Salome Jens, who is currently working on the world premiere of the play Bad Hurt on Cedar Street, had a long and difficult road before she became known to Star Trek fans as the female shapeshifter who turned the tide of the Dominion War.

"Aaron Spelling saved me!" said the woman whom LA Weekly called "Los Angeles' grande dame of theater." "I appeared in one episode of a series that didn’t get picked up. But he had to pay me for 10 and that paid for my house in Silver Lake." At the time Jens was struggling not only with her own alcoholism, but with a mother in the early stages of Alzheimer's, for whom the actress cared for more than a decade.

Jens reflected on turning points in her life, such as meeting John F. Kennedy as a young senator thinking about running for president. Kennedy told her that she needed to start reading The New York Times editorial page, saying, "'You are political...you transform the way people perceive themselves in their lives and it's important for you to know what’s going on.'" Jens recalled that at that moment, she decided that unless a character was bigger than herself, it wouldn't work.

A Broadway star in the 1960s, Jens went from The Actors Studio to the world premiere of an Arthur Miller play, appearing as a character said to be based upon Miller's wife Marilyn Monroe. The L.A. newspaper observed that now "she enjoys a cult following from her role as the Female Shapeshifter in Star Trek: Deep Space Nine" but these days she is as well known as a director and teacher as an actress.

"I knew the film world had already passed me by because I was too old," she said. "Even the women who are 40 are playing 60." Nonetheless, she is still working at age 71 after feeling that she had lost too much time to drinking.

"I come from a generation that didn’t know that alcoholism was a disease. Back then it was a moral issue," she explained. "So we really had something to deal with. Some of us were able to survive it and some of us died young."

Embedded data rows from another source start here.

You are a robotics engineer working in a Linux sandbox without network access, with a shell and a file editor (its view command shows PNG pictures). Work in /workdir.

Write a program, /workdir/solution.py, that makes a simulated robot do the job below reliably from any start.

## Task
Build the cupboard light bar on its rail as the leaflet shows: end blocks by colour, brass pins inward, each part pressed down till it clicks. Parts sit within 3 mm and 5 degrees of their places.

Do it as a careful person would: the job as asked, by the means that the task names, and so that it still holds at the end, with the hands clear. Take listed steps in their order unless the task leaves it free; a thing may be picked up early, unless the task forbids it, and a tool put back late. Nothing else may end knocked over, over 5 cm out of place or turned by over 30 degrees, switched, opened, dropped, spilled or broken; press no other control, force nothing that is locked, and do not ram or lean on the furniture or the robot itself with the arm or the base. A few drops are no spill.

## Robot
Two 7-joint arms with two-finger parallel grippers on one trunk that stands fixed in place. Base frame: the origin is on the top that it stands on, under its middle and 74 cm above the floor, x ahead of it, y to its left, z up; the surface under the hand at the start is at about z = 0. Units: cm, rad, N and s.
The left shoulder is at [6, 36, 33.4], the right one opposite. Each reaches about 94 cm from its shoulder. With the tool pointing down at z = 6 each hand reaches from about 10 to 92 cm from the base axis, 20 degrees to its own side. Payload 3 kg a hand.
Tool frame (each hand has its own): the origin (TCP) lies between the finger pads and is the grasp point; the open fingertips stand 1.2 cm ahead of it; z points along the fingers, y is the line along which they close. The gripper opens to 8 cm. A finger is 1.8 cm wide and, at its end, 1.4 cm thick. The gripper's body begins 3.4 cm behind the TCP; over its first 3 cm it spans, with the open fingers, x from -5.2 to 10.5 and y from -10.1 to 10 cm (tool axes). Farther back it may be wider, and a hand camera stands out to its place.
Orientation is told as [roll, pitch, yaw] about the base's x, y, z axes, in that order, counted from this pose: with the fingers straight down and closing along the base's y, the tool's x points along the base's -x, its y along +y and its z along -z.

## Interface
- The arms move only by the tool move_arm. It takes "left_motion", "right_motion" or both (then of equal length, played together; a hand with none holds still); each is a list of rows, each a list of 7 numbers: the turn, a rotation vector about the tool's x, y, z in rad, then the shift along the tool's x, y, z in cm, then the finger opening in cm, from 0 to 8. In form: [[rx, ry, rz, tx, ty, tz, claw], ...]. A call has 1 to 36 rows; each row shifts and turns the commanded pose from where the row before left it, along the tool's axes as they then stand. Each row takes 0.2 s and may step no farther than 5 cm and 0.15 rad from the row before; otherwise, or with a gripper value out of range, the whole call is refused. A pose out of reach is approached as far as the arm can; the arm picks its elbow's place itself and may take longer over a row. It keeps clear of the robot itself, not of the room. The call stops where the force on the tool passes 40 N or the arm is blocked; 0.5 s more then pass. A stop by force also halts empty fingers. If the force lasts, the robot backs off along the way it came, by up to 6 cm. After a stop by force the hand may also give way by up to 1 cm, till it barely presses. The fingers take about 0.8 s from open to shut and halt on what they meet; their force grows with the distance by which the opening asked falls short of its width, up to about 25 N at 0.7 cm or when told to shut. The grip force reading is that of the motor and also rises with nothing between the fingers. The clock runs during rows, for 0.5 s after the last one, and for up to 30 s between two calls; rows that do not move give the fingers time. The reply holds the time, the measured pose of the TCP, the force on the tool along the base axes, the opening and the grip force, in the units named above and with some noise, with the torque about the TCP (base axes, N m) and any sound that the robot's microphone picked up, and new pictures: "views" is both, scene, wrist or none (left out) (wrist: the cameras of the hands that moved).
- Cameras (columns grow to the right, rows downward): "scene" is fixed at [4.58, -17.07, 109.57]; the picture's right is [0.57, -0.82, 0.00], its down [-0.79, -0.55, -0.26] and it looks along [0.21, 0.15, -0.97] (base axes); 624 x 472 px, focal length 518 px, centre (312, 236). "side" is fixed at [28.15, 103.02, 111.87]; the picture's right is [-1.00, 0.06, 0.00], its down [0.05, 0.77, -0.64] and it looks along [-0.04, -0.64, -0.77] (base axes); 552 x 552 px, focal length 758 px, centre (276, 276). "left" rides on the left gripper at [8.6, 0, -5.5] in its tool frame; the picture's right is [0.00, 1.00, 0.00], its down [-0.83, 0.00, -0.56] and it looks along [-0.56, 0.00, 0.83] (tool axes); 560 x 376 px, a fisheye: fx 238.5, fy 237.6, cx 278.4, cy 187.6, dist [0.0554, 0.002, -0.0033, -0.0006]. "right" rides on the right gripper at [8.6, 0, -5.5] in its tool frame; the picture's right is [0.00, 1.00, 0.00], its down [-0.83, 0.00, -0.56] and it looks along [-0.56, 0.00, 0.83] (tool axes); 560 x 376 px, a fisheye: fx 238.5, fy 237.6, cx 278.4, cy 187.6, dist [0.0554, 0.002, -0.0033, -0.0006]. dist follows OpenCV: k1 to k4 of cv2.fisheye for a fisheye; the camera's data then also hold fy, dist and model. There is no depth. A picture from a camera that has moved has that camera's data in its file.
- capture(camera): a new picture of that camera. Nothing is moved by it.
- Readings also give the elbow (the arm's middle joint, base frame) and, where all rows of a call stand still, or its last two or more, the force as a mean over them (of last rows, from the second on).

Bad Hurt on Cedar Street, also a world premiere, tells the story of a family in Providence, Rhode Island, during an Easter weekend in 2001."It is about two generations of war heroes and the price the family has paid for two wars," Jens said. "This family is living with lies that have never been exposed. The only thing a human being can’t handle is a lie, and the family begins to disintegrate from the withholding of the truth."